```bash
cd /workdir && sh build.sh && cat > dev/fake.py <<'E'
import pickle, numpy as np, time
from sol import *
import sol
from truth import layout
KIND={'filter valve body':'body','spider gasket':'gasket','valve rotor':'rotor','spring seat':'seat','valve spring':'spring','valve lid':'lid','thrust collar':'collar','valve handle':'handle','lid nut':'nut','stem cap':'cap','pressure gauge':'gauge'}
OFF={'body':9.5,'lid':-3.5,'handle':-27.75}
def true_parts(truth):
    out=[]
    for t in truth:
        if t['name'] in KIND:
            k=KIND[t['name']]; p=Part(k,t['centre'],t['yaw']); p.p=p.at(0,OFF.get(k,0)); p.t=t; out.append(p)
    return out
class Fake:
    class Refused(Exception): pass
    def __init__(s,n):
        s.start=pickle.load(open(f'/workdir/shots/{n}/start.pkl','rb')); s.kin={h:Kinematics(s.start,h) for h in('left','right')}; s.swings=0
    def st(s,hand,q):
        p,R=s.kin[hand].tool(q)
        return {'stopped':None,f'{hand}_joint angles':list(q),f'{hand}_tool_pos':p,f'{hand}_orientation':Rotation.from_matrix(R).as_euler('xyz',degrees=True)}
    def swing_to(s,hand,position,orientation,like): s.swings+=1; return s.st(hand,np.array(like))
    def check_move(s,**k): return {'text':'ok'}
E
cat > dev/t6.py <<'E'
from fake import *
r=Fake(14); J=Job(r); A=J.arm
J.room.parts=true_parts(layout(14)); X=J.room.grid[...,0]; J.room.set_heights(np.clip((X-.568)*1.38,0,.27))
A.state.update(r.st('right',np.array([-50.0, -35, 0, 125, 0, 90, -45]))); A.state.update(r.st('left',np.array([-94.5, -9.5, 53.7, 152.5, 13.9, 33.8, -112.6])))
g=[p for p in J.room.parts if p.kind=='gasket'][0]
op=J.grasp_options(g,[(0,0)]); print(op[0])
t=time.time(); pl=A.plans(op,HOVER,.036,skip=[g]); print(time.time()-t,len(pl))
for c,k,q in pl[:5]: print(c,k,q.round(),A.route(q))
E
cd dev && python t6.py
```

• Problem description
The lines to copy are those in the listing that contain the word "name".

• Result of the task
        if t['name'] in KIND:
            k=KIND[t['name']]; p=Part(k,t['centre'],t['yaw']); p.p=p.at(0,OFF.get(k,0)); p.t=t; out.append(p)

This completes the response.